South African Voortrekker leader (1792–1852)

Andries Hendrik Potgieter, known as Hendrik Potgieter (19 December 1792 – 16 December 1852) was a Voortrekker leader. He served as the first head of state of Potchefstroom from 1840 and 1845 and also as the first head of state of Zoutpansberg from 1845 to 1852.

==Beyond the Orange River==
Potgieter and his party moved inland to the present Free State, where they signed a treaty with the leader of the Barolong, Moroka. The treaty stipulated that Potgieter would protect the Baralong against the Matabele raiders, in exchange for land. The tract of land was from the Vet River to the Vaal River.

The Matabele leader, Mzilikazi, was threatened by the white incursion into what he saw as his sphere of influence, which led to the Matabele's attack on the Potgieter laager in October 1836, at Vegkop, near the present-day town of Heilbron. The attack was beaten off, but the Matabele made off with most of the trekker oxen, crucial draught animals for the wagons. The combined trek groups of Piet Retief and Gerrit Maritz came to Potgieter's rescue. Moroka also helped with oxen. His group joined up with Retief and Maritz at Thaba Nchu, where they formed a Voortrekker government and decided to move to Natal. Potgieter was not in favour of this plan and stayed behind in the Free State.

==Dingane campaign==
In 1838, after Piet Retief and his party were killed by Dingane, and other Voortrekker parties were attacked (Weenen massacre) at the Bloukrans and Bushman Rivers, Potgieter and another leader, Pieter Lafras Uys assembled a military force. To prevent schism and discord, the new Voortrekker leader in Natal, Maritz, diplomatically pronounced that both Uys and Potgieter were to be in command. However, a struggle between the hot-headed Uys and Potgieter ensued.

The divided force was lured into an ambush by the Zulus at Italeni, and both Uys and his son Dirkie, were killed. The surrounded and outnumbered force fled. Potgieter was criticised for his actions, and the force was called "Die Vlugkommado" or Flight Commando. He was further accused, unjustly, of causing the death of Uys by deliberately leading the force into the ambush.
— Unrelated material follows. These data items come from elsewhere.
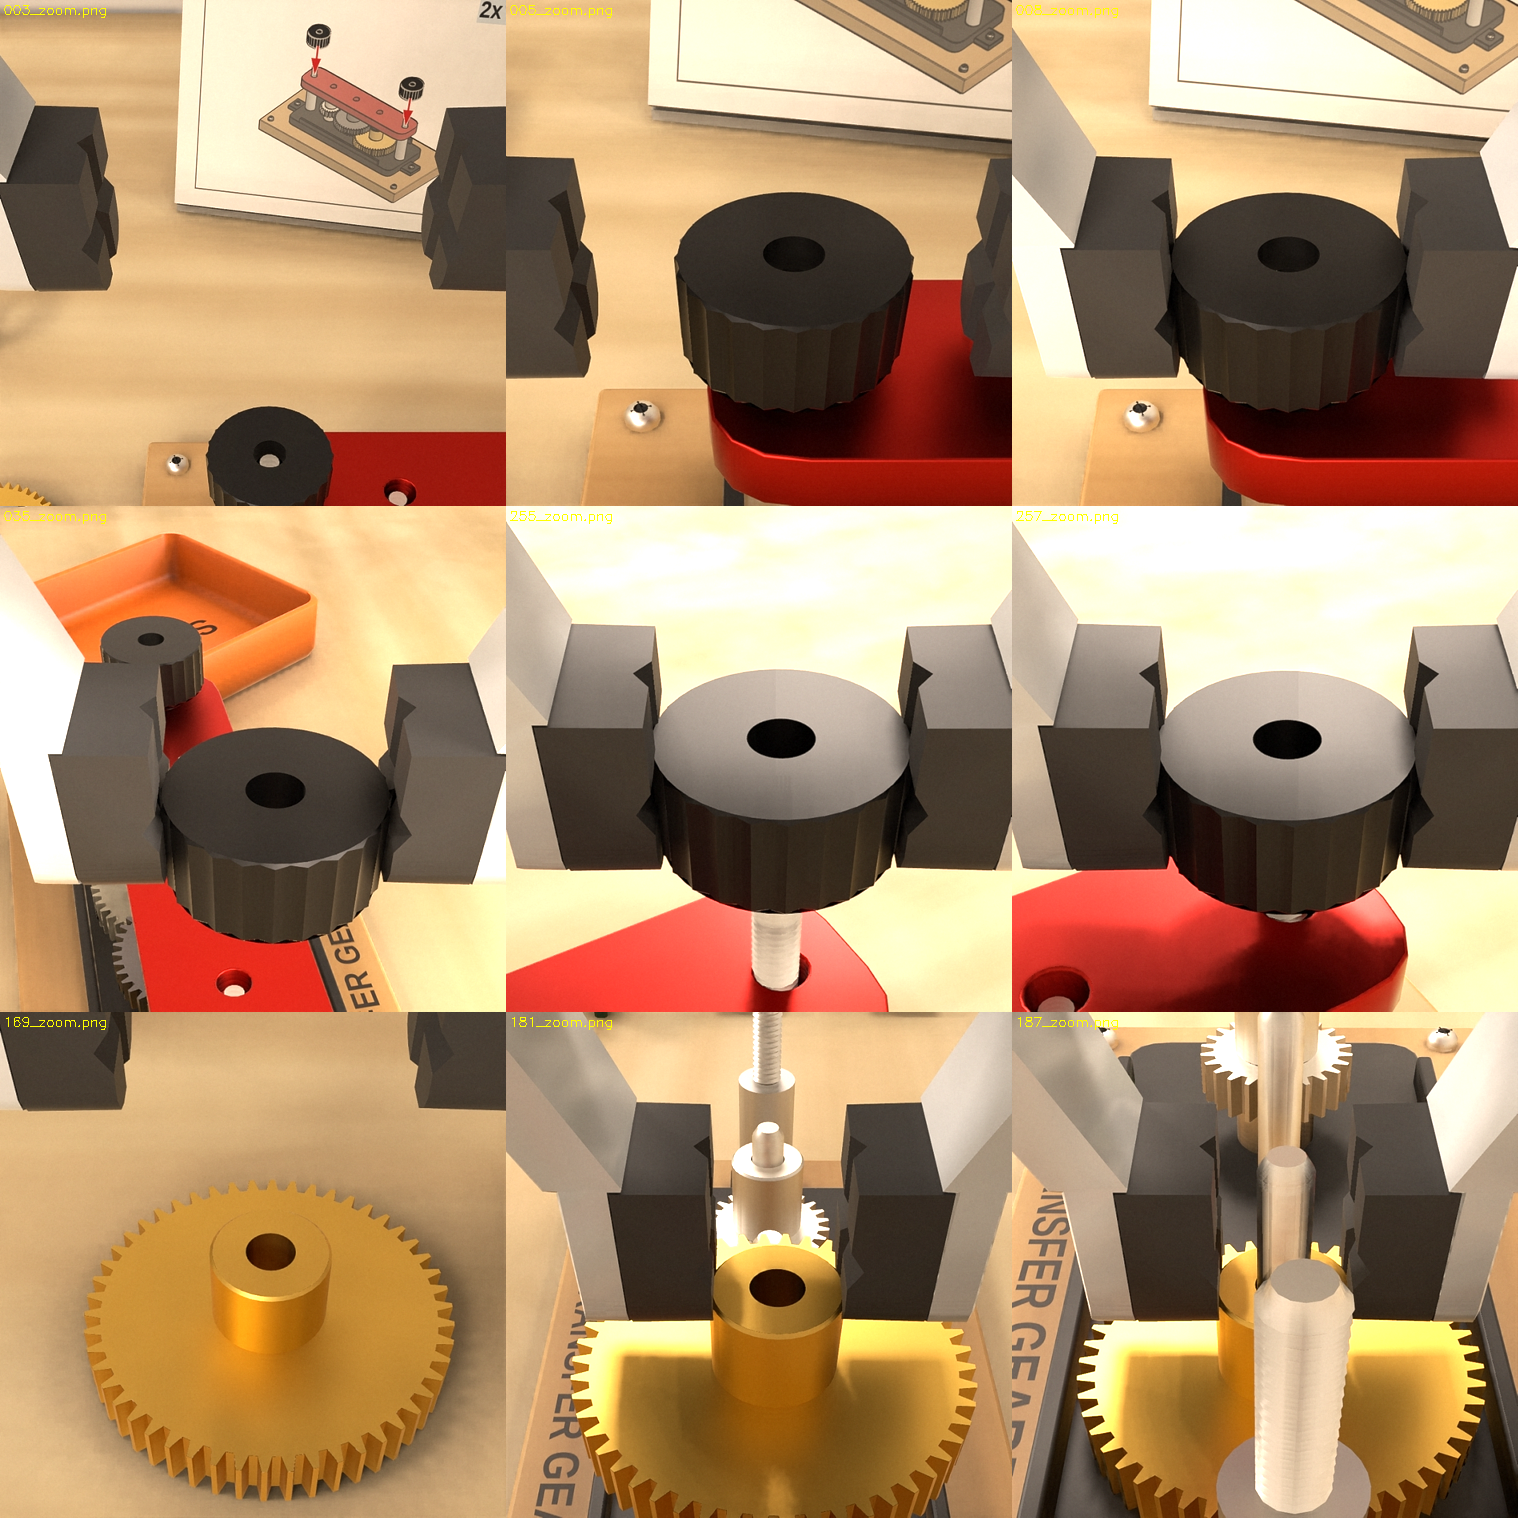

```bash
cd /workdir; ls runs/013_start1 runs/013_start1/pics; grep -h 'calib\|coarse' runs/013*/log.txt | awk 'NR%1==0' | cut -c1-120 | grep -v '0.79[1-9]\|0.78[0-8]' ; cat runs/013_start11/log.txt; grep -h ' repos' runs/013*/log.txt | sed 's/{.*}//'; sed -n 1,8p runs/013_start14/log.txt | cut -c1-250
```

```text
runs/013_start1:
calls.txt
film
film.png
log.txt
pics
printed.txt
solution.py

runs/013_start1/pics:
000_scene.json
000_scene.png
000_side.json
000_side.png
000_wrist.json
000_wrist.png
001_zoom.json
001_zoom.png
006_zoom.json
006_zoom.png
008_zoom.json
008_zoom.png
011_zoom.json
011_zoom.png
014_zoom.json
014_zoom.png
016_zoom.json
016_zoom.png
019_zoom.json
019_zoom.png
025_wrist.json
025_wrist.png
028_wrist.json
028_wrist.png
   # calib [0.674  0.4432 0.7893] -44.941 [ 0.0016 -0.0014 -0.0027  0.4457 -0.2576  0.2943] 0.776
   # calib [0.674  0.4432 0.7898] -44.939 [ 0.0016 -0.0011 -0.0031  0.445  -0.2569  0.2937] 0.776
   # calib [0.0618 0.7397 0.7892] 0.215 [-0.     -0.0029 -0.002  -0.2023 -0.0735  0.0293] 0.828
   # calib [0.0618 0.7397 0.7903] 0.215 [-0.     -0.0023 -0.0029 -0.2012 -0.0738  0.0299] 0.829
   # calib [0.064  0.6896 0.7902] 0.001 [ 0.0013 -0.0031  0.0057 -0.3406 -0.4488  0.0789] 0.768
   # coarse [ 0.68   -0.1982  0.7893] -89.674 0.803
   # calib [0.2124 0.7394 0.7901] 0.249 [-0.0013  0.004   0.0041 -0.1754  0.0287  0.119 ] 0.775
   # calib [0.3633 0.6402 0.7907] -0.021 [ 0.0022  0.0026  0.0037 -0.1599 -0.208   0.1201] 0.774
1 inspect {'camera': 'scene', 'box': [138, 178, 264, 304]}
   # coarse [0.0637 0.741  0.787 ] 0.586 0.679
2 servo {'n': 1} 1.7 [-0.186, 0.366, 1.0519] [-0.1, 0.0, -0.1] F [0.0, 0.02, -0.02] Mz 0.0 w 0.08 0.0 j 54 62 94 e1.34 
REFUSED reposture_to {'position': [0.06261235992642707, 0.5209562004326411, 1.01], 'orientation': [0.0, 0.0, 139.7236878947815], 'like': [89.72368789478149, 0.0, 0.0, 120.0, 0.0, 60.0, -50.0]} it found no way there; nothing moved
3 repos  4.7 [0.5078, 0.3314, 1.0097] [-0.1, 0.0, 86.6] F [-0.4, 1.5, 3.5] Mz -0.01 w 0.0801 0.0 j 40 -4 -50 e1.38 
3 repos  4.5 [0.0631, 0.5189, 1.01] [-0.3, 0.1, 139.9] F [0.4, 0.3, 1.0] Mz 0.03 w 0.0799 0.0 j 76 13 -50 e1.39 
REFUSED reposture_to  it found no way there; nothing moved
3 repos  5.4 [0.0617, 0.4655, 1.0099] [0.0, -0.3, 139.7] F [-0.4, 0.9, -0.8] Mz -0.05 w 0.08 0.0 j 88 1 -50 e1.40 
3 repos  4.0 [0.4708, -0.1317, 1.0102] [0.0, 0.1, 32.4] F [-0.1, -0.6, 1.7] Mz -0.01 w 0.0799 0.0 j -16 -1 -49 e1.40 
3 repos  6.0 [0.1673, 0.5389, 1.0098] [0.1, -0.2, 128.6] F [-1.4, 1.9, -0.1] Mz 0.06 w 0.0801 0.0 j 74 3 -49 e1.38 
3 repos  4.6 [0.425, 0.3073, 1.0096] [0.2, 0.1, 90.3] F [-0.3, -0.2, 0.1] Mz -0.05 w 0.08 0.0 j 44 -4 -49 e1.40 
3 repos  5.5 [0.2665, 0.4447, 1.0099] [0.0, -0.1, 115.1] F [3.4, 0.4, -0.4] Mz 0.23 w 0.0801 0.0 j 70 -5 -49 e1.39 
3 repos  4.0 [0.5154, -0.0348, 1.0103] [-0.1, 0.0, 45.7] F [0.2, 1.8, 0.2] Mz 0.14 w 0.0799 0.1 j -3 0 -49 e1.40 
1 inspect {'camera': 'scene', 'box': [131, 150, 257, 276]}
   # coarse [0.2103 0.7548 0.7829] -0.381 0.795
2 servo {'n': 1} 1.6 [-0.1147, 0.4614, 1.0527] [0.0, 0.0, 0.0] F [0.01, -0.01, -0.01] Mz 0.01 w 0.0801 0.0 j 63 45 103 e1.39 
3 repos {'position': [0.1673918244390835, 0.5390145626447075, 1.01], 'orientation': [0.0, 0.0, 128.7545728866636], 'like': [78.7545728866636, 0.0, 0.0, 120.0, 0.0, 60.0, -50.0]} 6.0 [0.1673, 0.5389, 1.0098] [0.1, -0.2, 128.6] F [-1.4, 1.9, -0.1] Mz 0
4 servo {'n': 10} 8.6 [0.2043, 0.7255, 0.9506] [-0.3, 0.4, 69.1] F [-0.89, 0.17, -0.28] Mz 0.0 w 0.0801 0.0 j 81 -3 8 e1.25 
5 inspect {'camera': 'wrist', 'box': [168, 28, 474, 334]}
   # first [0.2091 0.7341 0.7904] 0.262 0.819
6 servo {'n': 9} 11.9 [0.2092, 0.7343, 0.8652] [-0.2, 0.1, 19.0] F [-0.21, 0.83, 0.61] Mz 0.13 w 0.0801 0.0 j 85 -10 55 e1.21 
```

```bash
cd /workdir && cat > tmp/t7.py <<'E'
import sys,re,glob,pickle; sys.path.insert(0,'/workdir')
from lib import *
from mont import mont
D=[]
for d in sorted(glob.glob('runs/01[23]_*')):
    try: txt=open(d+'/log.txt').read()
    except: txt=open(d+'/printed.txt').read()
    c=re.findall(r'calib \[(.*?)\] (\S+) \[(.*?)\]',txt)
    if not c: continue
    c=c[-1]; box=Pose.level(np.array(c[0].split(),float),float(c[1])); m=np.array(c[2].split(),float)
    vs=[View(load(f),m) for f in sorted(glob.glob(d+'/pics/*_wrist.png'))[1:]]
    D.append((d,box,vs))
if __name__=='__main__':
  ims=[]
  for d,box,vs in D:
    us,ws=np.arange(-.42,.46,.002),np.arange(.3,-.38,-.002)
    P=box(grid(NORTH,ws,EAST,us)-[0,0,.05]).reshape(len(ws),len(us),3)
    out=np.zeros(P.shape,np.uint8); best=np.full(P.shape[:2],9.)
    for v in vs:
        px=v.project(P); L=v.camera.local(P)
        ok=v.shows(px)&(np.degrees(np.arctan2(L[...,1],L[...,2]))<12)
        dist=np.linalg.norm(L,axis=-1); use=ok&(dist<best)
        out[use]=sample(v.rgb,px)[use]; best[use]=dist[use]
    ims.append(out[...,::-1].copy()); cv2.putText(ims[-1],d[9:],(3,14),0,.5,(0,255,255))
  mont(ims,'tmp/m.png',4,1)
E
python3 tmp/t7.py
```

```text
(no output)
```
He left Natal for good soon afterwards and moved to the Transvaal.

==Transvaal settlements==
Potgieter subsequently went on to found Potchefstroom (named after him), by the banks of the Mooi River, and served as its first head of state of the Potchefstroom Republic between 1840 and 1845. Later, in 1845, he also founded Ohrigstad (originally named Andries-Ohrigstad after Potgieter himself and George Ohrig) as a trading station. Owing to a malaria outbreak, the town had to be abandoned. The inhabitants, including Potgieter, moved to the Soutpansberg area, where he founded the town Zoutpansbergdorp (which means 'Salt Pan Mountain Town'), later renamed Schoemansdal.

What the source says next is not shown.